Just then the waitress showed up carrying their breakfasts, and Jane was grateful for the chance to think for a moment. A lot of things about Rick hadn’t made sense before. Now they did.

As soon as the waitress left, she said, “Rick, if it’s going to hurt too much, we don’t have to go to Wychbold.”

“No, I think we’d better go,” he said as he salted down his eggs. “It really has been too long since I’ve seen my folks. I really want to show you off to prove that I can actually have friends, and that I can actually have a beautiful, loving wife. There are people in Wychbold who think that I could never have friends, a girlfriend, or a wife, or who think I should never have been allowed to have them. I want to prove them wrong. I don’t hate my folks, Jane. I don’t even hate Wychbold. I do hate a few people who live there.”

“If they’re still there,” she smiled. “I suppose Wychbold is a lot like Hartford, in that kids want to get the hell out of town as soon as they can.”

“I’m sure some of them must have done it,” he nodded, a lot less emotional than he had been a few minutes before. “In some respects, it’s not a bad little town, not half-abandoned like Hartford. But there are still bound to be some of those assholes around, and maybe they’ll spread the word.”

“Your choice,” she said. “But that still leaves us with the question I asked you first. Should we hurry up and make it there today, or take our time and stop someplace?”

“No, I don’t think we want to arrive all tired. We may or may not wind up staying there a couple of days. Let’s take our time. Maybe we can think of something we want to do along the way.”

Soon they were out in the Beemer again, heading east on the Interstate, again with an easy-listening CD playing on the car’s elaborate sound system. There wasn’t much talking, but Jane had a lot of thinking to do. She understood a great deal more about Rick than she had before, and even understood to a degree how he felt. There had been a kid much like him in high school, back when she had been living in Hartford. There had been no real reason to put him down, but a lot of people did. Jane had mostly stayed away from him, not because she disliked him, but because other students would have made life hard on her if she’d shown any hint of being friendly with him. And at that, Rick had been lucky – Larry had committed suicide in the tenth grade. What an absolute waste! That probably wasn’t something she ought to mention to Rick, though.

They were across the Missouri River and into Iowa before Rick spoke up: “Jane, I’ve been thinking.”

“Oh, dangerous,” she teased lightly.

“Maybe,” he smiled. “You were right the other day that we don’t have a lot in common. I mean, besides liking sex. I think we ought to work on that some, but my only other real interest is software, and I don’t think you’re in any position to learn much about that.”

“You’re right on that. I’d never come close to catching up with you, and I don’t have the math skills, anyway.”

“After what I told you this morning, I’m beginning to wonder if I haven’t put too much of my life into it, especially after I managed to make it out of Wychbold, but I think by then I must have been too scared to take the risk. There are other things in life, and you’ve taught me that. I think I need to take a look at some of those other things. Maybe we should try to develop some new common interests.”

“You mean besides sex?”

“I don’t want to give that up. You’ve sure developed that one in me. I mean, what I was thinking is that maybe I ought to show a little more interest in things you’re interested in. What I was leading up to is wondering if there’s a good art museum in Chicago.”

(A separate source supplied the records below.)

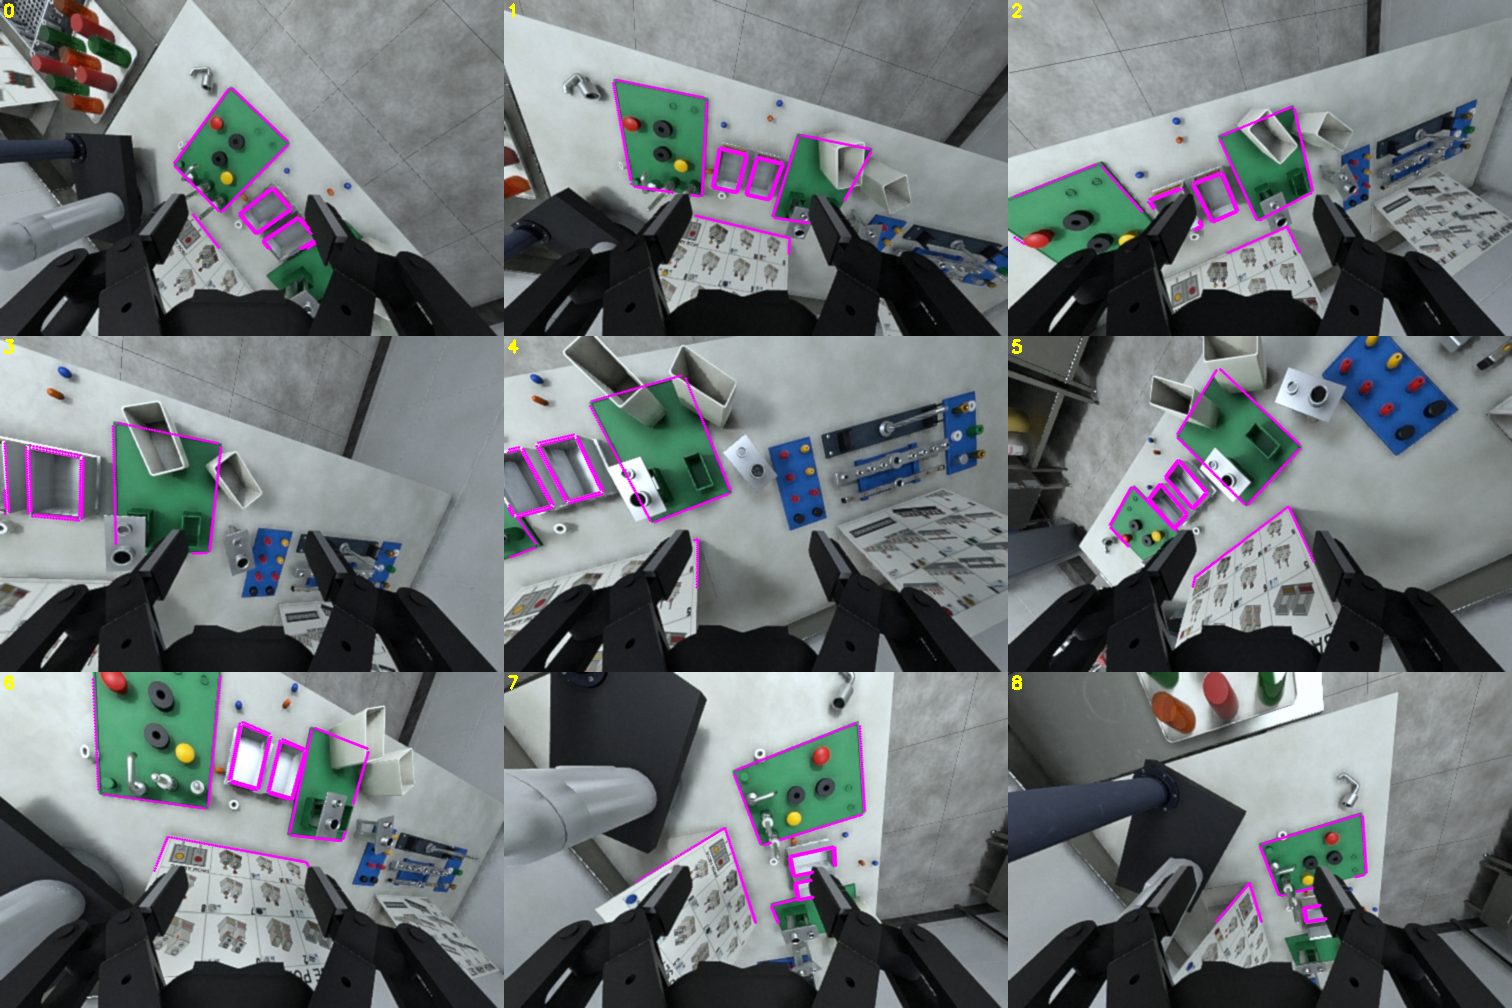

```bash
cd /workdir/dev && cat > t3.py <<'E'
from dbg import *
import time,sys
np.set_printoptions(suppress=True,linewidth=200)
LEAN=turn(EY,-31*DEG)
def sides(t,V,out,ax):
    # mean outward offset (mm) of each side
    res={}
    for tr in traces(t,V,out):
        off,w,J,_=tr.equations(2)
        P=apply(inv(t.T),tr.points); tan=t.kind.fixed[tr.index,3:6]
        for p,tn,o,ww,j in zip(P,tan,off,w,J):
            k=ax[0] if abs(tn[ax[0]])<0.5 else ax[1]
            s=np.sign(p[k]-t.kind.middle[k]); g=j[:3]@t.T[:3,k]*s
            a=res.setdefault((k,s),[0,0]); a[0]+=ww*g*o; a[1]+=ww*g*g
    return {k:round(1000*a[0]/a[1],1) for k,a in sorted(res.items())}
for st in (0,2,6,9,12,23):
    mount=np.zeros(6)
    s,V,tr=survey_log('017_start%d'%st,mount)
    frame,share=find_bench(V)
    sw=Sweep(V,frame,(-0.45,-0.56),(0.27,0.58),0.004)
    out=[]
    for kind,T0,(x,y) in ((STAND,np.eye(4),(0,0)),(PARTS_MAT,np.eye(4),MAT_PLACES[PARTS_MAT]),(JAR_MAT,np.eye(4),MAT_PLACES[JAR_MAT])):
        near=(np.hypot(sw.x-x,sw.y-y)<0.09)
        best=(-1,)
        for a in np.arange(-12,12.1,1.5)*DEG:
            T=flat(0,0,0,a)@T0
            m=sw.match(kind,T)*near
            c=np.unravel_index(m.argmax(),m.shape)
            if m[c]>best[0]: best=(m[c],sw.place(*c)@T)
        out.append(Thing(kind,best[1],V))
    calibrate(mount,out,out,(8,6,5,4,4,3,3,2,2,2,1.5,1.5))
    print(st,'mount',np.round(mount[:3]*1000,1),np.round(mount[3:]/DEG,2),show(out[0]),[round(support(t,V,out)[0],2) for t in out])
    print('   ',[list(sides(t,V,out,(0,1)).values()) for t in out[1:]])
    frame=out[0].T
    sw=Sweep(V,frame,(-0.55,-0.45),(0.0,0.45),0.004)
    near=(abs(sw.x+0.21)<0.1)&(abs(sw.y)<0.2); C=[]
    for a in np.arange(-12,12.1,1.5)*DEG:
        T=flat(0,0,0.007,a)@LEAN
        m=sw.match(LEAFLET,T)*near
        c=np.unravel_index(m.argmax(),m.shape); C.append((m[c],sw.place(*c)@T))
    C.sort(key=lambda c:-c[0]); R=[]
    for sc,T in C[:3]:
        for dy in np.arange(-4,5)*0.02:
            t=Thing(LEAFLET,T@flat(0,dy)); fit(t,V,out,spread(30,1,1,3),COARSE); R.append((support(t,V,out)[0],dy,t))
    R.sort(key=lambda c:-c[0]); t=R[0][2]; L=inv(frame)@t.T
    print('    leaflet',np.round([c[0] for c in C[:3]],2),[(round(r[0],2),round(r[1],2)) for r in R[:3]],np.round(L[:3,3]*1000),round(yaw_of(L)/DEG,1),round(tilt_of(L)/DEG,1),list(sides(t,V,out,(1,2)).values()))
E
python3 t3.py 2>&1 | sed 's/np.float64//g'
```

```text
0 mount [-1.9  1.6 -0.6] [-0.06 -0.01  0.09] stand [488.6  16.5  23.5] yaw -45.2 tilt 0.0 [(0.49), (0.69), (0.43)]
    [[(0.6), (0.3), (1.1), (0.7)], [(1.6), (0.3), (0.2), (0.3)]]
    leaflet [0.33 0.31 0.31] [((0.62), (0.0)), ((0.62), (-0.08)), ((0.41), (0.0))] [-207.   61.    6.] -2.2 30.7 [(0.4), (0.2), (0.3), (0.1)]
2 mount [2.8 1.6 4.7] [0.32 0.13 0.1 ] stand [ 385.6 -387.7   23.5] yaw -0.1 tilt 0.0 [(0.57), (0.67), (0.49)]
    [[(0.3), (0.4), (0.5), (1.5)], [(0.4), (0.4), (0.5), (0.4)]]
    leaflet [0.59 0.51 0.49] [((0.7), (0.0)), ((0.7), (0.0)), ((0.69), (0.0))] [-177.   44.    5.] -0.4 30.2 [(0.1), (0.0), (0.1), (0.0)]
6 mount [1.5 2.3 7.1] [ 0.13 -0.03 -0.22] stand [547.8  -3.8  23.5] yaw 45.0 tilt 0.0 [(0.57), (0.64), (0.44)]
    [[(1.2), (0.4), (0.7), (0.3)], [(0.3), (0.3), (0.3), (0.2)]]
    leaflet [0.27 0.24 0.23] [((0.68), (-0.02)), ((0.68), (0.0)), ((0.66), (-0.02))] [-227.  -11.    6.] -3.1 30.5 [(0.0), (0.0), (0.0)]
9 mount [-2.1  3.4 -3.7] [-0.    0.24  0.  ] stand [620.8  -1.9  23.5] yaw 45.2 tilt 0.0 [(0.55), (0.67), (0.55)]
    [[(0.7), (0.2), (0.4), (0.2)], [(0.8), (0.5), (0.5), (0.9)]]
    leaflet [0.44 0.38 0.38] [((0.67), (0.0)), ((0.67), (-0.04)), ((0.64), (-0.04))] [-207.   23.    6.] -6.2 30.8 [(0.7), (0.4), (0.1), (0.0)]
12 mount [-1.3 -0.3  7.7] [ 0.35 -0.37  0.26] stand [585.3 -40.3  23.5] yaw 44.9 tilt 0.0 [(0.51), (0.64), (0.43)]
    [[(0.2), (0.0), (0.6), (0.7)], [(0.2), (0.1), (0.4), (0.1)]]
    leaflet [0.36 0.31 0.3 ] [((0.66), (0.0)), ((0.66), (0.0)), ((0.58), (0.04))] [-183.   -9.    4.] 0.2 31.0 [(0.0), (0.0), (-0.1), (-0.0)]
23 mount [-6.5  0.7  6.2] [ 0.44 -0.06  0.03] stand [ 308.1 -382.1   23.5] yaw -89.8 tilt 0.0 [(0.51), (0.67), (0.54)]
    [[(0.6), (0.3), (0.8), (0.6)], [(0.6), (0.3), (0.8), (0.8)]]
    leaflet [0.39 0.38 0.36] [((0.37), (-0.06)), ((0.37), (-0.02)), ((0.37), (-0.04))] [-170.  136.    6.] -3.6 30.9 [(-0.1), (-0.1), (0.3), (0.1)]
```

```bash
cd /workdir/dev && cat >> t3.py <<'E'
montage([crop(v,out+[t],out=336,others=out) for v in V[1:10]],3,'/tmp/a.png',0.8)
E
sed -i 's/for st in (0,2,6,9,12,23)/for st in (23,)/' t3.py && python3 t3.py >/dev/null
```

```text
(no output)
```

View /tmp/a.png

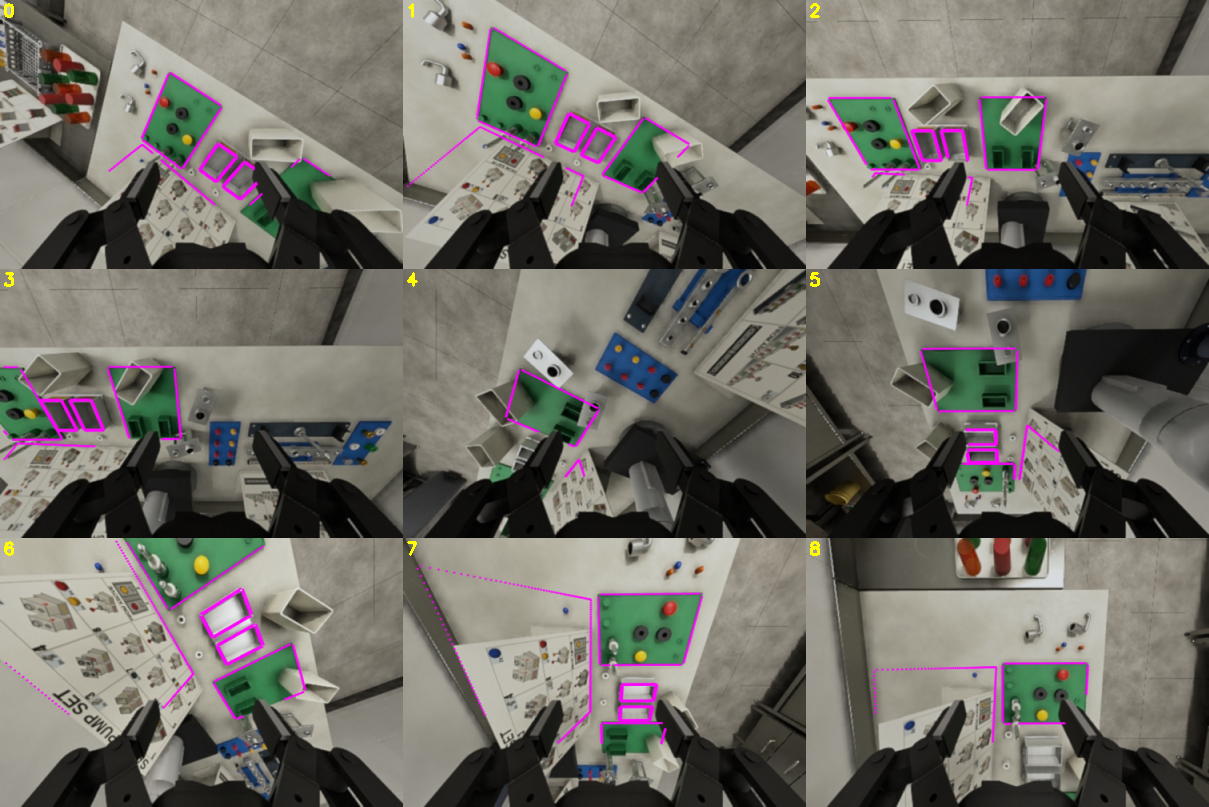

“Sure, there’s the Art Institute of Chicago, that’s one of the best anywhere in the world. Some people call it the best. It would be no trick to spend days there.”

“I’ve heard you say you don’t have a lot of interest in it anymore, but maybe you could show me a bit about it.”

“It’s an idea,” she conceded. “I have no idea why I took it in my head to study art history. I have no talent for actually doing art but I got interested in the development of it. In a practical sense it was a really dumb thing to do, but I enjoyed it. The art still fascinates me, but as a topic of study I wouldn’t want to even think about it again.”

“So you’re saying you wouldn’t mind spending a day there?”

“To be honest, the hard part would be holding it down to a day, even as disinterested as I am in the subject these days.”

“Fine, let’s do it. I don’t know how much I’ll get out of it, if anything, but it might be a step in the right direction.”

“There’s a lot more to it than ‘paintings are pretty,’ because a lot of them aren’t. But it’s a good place to start.”

“Good. If this doesn’t work, and it wouldn’t surprise me if it doesn’t, maybe that’ll let us think of something else. Is there any particular type of paintings you especially like?”

“Well, some more than others, obviously,” she replied. “Back when I was in school I was probably most fascinated with the sixteenth and seventeenth century Dutch and Flemish masters. Vermeer, the Brughels, especially Rubens, artists like them.”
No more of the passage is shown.